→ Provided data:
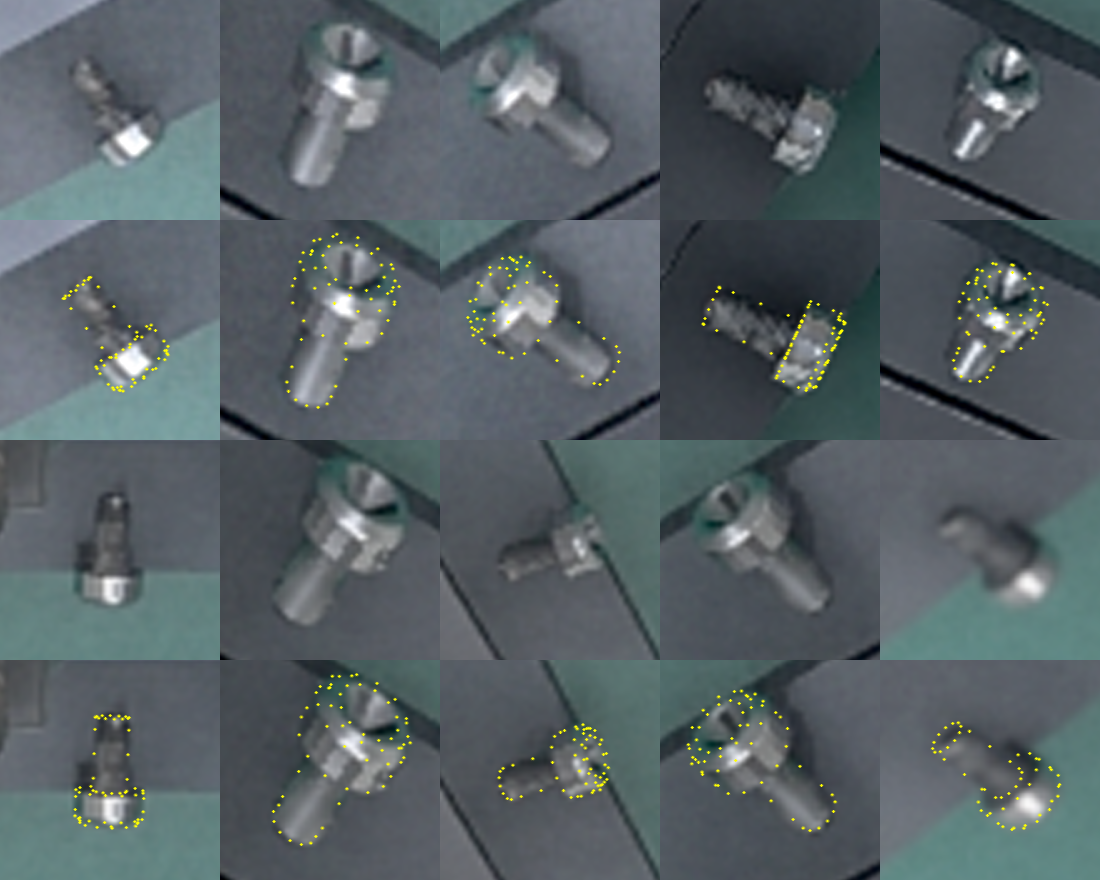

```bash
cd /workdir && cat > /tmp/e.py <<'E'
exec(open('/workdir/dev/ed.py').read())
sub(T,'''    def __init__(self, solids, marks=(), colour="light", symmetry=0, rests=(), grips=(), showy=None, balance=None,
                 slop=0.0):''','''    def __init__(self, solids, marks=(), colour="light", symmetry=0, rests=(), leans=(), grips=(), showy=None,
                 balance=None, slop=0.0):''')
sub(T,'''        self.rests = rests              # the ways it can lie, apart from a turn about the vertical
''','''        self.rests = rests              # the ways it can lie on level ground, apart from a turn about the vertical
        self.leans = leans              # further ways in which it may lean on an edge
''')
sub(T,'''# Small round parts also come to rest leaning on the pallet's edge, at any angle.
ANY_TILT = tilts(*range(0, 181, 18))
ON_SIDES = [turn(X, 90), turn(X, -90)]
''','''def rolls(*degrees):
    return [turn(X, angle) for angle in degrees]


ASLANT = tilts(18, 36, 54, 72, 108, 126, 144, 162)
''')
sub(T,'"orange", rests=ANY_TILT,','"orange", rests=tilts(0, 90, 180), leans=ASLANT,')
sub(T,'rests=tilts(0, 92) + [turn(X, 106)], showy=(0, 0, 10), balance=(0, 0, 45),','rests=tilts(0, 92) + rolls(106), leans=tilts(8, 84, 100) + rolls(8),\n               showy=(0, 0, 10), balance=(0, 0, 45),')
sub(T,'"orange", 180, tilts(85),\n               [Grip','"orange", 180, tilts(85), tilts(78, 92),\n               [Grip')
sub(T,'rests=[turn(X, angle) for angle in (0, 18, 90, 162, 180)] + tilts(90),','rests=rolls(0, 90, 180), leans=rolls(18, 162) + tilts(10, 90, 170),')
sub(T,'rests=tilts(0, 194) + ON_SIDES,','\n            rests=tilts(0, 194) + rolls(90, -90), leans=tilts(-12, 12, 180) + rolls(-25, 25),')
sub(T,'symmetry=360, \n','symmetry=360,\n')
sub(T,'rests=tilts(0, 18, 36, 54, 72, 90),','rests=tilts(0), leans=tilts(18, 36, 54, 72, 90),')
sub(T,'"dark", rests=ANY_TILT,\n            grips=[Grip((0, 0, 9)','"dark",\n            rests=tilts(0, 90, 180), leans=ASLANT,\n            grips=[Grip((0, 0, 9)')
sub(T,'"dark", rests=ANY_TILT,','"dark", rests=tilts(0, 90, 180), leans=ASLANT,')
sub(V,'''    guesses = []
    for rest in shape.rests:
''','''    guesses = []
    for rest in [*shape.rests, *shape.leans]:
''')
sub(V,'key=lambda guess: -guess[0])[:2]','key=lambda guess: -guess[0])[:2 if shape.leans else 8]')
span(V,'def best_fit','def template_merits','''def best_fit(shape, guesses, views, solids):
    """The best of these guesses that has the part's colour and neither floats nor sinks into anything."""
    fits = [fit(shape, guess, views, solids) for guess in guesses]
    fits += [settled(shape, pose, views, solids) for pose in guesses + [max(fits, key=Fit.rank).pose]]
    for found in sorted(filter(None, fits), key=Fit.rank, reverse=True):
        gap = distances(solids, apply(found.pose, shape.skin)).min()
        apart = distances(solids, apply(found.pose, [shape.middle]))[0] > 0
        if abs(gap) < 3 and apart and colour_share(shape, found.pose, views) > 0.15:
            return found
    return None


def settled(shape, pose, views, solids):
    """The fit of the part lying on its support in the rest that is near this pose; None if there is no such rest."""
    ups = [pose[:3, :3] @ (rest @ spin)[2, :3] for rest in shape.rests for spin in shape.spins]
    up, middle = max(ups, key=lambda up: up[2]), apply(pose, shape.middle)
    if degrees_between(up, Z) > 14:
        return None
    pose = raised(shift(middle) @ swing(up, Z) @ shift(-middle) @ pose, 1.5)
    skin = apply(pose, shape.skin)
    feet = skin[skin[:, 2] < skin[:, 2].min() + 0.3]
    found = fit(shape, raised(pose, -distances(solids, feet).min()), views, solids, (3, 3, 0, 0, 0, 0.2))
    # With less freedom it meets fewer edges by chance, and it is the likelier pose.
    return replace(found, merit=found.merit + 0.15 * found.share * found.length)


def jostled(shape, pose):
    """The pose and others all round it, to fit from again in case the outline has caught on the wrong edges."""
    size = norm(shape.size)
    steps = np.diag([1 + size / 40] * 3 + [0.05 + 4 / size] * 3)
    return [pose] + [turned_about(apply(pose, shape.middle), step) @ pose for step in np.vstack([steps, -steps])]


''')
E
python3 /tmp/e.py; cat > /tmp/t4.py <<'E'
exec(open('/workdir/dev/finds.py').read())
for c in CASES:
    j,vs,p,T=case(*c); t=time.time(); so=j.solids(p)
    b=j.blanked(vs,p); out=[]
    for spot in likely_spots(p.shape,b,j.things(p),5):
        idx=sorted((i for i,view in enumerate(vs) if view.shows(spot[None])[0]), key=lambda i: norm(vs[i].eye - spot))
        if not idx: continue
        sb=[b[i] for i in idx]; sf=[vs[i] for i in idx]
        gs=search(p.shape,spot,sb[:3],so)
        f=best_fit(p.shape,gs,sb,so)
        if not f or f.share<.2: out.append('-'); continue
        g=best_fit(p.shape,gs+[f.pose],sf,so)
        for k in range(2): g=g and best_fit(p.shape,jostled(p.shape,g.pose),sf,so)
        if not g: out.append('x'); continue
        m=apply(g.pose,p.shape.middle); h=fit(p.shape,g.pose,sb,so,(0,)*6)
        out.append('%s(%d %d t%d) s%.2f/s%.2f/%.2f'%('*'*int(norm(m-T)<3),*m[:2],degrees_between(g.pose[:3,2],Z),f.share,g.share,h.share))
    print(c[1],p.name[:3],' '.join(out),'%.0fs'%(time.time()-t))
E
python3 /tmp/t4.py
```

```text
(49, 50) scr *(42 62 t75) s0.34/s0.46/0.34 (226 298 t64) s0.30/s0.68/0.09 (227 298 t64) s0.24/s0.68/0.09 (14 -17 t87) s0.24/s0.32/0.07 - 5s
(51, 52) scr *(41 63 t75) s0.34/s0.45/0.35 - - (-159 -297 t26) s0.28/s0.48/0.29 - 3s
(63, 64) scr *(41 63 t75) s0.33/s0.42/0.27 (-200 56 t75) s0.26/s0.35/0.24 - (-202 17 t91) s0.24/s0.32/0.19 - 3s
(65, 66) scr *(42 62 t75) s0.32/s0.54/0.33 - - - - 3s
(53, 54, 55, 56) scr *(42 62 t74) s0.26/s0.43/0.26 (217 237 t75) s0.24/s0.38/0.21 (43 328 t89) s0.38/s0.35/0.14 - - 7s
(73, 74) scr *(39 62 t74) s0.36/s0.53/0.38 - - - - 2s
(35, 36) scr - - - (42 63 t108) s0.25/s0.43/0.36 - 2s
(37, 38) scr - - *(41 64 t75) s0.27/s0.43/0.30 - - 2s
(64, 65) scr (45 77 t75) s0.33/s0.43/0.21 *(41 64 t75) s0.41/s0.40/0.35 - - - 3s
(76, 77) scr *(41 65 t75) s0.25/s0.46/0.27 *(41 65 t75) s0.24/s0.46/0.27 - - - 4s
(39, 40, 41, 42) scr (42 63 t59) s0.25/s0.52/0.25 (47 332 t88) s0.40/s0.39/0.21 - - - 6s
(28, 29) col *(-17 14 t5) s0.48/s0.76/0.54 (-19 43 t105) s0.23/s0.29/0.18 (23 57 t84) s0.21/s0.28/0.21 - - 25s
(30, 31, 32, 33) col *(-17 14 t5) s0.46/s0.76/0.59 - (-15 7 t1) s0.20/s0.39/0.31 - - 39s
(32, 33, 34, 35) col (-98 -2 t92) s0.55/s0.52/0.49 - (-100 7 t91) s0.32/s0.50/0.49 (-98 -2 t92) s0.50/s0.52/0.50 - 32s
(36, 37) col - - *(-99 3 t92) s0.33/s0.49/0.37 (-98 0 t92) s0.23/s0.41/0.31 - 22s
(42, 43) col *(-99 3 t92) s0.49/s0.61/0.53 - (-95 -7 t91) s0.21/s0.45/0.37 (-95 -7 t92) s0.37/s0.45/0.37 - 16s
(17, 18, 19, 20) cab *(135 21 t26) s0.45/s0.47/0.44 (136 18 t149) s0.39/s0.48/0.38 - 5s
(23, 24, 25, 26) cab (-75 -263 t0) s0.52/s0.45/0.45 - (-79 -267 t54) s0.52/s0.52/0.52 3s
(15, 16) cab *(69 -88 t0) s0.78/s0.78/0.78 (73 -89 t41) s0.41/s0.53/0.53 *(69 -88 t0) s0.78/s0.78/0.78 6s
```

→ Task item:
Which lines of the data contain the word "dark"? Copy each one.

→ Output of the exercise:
sub(T,'"dark", rests=ANY_TILT,\n            grips=[Grip((0, 0, 9)','"dark",\n            rests=tilts(0, 90, 180), leans=ASLANT,\n            grips=[Grip((0, 0, 9)')
sub(T,'"dark", rests=ANY_TILT,','"dark", rests=tilts(0, 90, 180), leans=ASLANT,')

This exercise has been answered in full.